1- Mevcut hükümetlerle ters düşme, hepsini uygun yöntemlerle kullanmaya bak.

2- Tek başına çok güçlü organizasyonlar kurma, biraz büyüyen bir kurumu hemen değişik adlara böl.

3- Ekonomik konulara dolaylı ağırlık ver.

4- Kadrolaşmaya öncelik ver, sindire sindire yürü.

5- Yurtiçinde eğitim yatırımlarına önem ver ama, çok öne çıkarma.

6- Bağlı şirketlerle eğitim kurumlarını iç içe sokma, olabildiğince birbirinden farklı görünsünler.

7- Yüksek yayın gücüne ulaş, medyada etkin ol.

8- Katı, radikal görüşlü örgütlerden uzak dur.

Bu anlayışla kamuoyunda sanılandan çok daha ileri güç elde eden Gülen hareketinin kendini uzun süre gizlemesi artık zor görünüyor.

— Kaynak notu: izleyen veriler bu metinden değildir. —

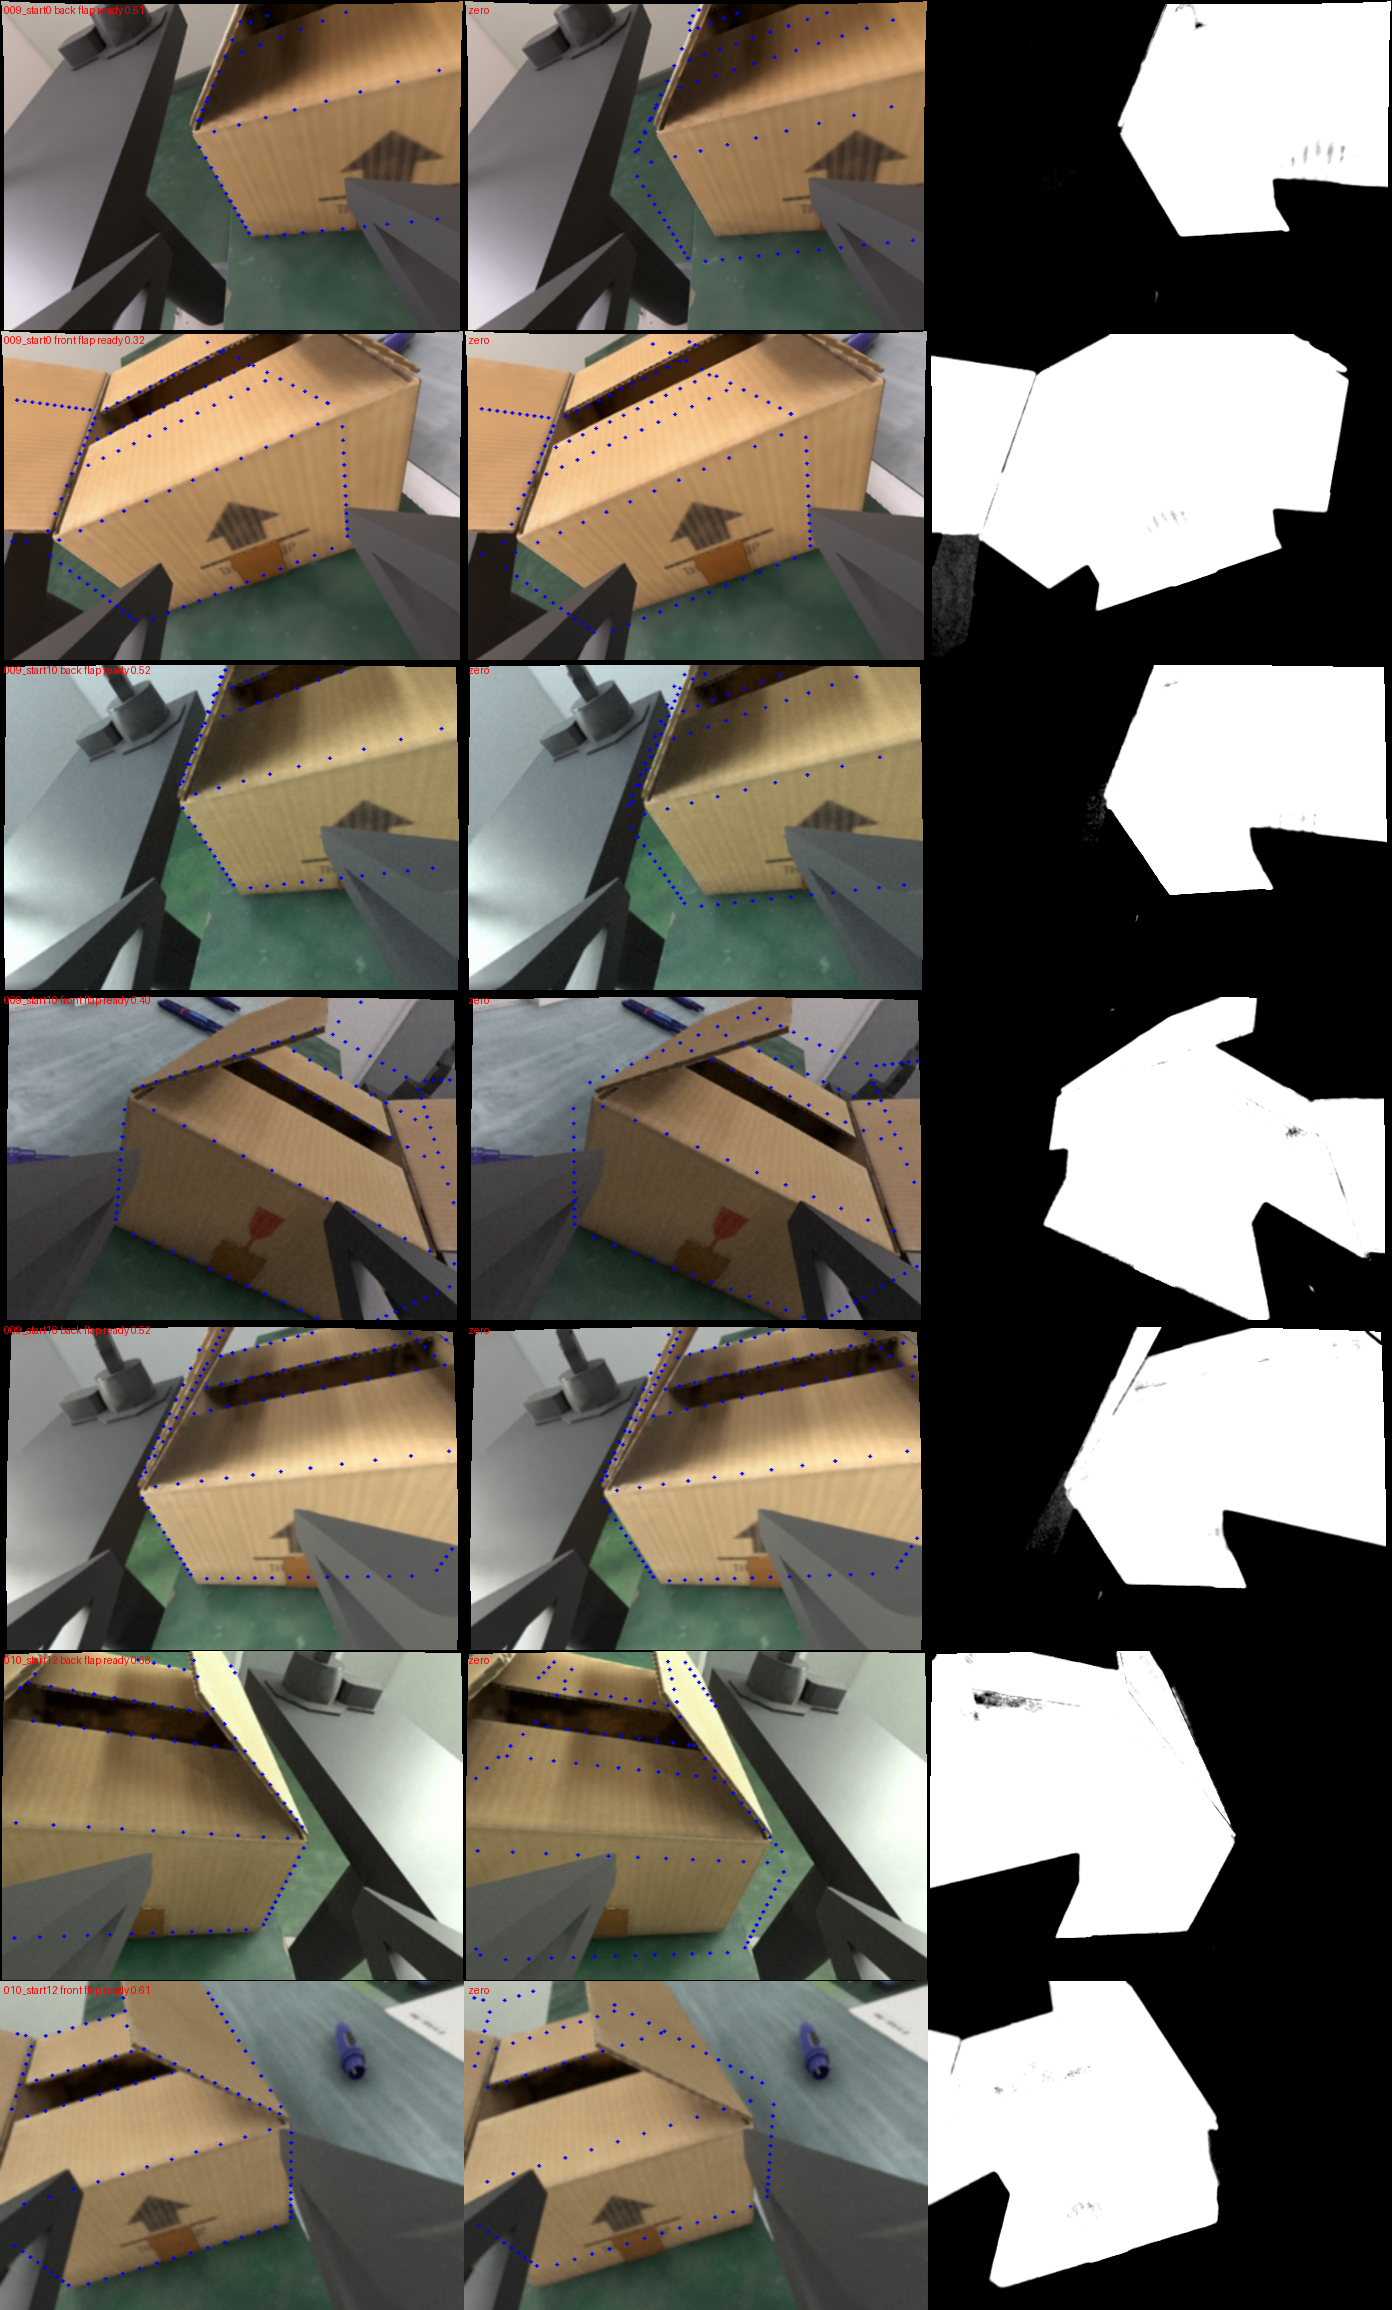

Gülen hareketinin ABD'ye yakınlığı İslama yakınlığından daha fazla! The Economist'in onu "peygamber" ilan edecek kadar ileri gitmesiyle birlikte şu yorumlar da yapılmaya başladı:

Bu, Hz. Muhammed'siz ve Kuran'sız bir İslam hareketidir!

Türkiye Gülen hareketini tartıştıkça gerçekler daha net ortaya çıkacak!